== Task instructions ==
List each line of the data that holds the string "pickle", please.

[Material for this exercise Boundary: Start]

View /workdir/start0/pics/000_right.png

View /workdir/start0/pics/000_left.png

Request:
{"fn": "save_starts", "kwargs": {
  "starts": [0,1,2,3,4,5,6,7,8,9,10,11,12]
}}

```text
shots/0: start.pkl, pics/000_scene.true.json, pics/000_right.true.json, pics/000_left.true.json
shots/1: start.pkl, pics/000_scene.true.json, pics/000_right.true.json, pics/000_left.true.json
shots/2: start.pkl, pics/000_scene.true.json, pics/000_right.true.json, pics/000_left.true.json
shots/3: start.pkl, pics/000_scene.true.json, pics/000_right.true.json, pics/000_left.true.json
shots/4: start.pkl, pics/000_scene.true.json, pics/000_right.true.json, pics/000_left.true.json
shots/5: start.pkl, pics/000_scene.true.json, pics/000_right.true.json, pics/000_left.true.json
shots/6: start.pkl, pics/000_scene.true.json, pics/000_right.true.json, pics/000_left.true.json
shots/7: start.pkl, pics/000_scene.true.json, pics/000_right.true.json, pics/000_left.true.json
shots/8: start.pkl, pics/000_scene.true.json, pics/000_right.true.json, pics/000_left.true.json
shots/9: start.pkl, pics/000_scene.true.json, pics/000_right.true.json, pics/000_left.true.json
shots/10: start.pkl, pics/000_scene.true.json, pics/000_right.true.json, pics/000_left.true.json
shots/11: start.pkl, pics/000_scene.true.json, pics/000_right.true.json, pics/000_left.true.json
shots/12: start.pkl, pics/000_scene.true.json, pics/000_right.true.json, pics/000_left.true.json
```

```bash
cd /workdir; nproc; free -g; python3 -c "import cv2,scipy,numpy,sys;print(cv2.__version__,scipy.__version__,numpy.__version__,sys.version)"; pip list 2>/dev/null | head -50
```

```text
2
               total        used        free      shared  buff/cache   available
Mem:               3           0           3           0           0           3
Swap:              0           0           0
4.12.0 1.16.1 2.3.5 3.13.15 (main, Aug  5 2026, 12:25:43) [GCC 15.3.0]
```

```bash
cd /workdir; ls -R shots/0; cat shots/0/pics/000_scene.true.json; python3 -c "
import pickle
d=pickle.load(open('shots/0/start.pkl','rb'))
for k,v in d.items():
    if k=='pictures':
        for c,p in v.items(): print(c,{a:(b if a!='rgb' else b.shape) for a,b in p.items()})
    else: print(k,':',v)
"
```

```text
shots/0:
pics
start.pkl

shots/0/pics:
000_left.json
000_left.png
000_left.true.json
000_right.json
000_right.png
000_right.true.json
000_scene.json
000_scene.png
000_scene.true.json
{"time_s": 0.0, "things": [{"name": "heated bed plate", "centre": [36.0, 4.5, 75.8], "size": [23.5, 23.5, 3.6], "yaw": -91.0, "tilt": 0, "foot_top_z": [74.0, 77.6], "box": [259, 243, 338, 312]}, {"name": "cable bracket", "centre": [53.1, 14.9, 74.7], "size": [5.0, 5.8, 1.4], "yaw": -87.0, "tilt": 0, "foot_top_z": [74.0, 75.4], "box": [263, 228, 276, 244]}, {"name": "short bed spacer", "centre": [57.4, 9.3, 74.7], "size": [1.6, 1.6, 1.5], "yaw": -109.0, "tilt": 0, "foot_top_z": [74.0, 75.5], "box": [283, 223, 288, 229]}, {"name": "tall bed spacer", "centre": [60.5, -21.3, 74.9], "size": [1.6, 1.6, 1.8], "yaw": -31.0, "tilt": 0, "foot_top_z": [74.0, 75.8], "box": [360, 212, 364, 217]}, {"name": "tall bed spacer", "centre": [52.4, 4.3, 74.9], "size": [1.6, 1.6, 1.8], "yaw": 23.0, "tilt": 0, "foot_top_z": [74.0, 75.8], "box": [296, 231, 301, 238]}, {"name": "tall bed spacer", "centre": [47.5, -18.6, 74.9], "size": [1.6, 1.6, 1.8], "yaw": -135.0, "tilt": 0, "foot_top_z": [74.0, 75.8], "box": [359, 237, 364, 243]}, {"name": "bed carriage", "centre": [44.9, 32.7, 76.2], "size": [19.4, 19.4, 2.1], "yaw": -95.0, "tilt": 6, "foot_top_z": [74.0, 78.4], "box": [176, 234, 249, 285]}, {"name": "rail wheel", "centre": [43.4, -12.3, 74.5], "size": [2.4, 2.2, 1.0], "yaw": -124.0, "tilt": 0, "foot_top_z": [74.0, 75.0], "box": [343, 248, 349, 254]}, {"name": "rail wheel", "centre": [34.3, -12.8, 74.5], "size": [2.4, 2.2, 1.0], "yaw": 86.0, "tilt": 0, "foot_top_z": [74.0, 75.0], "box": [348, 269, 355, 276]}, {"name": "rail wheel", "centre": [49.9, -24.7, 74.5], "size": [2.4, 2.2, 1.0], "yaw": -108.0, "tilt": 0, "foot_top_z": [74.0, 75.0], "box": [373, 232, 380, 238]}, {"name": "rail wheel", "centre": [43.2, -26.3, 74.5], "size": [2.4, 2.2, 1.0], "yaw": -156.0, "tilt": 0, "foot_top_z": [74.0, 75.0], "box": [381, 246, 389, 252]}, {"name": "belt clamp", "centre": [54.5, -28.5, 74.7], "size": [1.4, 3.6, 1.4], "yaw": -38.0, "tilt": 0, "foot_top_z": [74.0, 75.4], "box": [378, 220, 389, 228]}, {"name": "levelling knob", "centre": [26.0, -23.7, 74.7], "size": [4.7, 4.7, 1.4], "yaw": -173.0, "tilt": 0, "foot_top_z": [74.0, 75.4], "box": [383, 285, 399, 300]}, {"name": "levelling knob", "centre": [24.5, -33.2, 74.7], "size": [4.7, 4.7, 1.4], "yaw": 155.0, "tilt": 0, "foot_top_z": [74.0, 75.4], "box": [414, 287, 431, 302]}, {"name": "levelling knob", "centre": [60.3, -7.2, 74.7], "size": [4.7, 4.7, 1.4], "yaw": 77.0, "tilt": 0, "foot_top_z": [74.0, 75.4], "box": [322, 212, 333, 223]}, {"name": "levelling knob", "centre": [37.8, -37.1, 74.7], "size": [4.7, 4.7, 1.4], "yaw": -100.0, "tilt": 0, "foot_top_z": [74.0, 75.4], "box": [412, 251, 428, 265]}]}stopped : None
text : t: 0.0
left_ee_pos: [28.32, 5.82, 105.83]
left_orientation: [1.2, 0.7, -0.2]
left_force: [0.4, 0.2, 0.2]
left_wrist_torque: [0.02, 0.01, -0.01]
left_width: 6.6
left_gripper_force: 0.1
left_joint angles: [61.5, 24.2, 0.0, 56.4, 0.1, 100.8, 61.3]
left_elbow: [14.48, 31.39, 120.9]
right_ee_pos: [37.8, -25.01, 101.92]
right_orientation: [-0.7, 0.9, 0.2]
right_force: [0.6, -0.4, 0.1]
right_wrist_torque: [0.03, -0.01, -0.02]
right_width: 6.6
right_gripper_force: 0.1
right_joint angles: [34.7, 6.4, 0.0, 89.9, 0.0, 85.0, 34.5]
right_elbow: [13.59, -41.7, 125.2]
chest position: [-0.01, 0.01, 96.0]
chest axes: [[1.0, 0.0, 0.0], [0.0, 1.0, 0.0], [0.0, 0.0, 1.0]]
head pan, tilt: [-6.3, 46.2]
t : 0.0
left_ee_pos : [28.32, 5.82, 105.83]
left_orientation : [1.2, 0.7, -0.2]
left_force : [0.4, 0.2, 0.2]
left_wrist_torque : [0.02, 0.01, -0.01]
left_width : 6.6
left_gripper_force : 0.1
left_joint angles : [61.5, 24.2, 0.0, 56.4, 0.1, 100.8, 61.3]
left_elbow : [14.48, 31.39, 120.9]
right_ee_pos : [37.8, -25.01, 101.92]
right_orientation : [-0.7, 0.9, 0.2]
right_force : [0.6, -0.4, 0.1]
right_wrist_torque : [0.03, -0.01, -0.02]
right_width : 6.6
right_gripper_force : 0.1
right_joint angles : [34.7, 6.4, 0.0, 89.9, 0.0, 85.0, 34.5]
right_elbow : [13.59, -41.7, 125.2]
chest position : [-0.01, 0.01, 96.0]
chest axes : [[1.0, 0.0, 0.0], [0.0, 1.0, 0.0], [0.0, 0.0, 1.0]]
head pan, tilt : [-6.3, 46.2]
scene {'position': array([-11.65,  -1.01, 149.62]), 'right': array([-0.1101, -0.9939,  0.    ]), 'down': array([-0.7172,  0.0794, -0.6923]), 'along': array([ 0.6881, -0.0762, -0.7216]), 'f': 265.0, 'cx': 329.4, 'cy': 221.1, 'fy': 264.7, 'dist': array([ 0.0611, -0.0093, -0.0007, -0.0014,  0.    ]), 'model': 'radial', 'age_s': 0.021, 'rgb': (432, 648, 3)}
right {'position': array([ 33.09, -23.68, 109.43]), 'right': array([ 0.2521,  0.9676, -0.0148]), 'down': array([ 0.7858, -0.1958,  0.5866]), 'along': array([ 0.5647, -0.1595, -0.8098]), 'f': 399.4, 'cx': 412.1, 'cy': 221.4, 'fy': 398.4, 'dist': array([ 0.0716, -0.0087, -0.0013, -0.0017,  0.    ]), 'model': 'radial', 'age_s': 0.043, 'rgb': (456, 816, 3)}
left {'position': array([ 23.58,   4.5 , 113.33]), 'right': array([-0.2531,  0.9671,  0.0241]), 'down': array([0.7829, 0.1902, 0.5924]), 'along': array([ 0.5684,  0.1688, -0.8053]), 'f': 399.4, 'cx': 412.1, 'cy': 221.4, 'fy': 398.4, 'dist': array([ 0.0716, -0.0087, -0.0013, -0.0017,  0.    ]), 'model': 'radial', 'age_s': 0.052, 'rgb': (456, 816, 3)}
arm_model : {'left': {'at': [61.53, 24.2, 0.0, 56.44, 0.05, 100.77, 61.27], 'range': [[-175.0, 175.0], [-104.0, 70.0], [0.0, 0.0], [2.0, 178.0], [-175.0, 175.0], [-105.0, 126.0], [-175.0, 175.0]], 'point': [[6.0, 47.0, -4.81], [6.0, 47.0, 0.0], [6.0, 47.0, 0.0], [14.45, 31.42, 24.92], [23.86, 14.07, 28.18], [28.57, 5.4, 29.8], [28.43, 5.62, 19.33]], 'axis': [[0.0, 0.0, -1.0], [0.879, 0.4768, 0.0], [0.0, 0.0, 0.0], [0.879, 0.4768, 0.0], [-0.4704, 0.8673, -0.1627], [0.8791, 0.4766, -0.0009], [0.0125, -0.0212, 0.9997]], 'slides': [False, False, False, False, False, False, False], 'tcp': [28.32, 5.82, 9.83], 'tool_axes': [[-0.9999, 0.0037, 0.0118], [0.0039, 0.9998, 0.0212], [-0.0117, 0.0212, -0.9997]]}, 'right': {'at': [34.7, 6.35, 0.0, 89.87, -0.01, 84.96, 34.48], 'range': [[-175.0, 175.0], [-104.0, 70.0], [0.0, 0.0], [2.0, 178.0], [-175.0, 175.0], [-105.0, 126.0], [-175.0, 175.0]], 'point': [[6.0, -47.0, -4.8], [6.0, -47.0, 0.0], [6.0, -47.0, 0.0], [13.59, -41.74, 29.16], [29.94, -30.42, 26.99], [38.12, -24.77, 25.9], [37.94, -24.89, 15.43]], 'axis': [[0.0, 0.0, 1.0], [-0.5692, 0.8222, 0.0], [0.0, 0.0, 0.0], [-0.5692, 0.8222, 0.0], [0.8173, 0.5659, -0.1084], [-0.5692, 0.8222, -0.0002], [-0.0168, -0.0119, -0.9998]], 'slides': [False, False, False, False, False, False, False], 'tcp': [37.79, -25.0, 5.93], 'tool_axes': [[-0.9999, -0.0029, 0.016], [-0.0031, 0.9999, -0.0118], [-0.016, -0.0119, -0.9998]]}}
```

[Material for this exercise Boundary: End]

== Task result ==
import pickle
d=pickle.load(open('shots/0/start.pkl','rb'))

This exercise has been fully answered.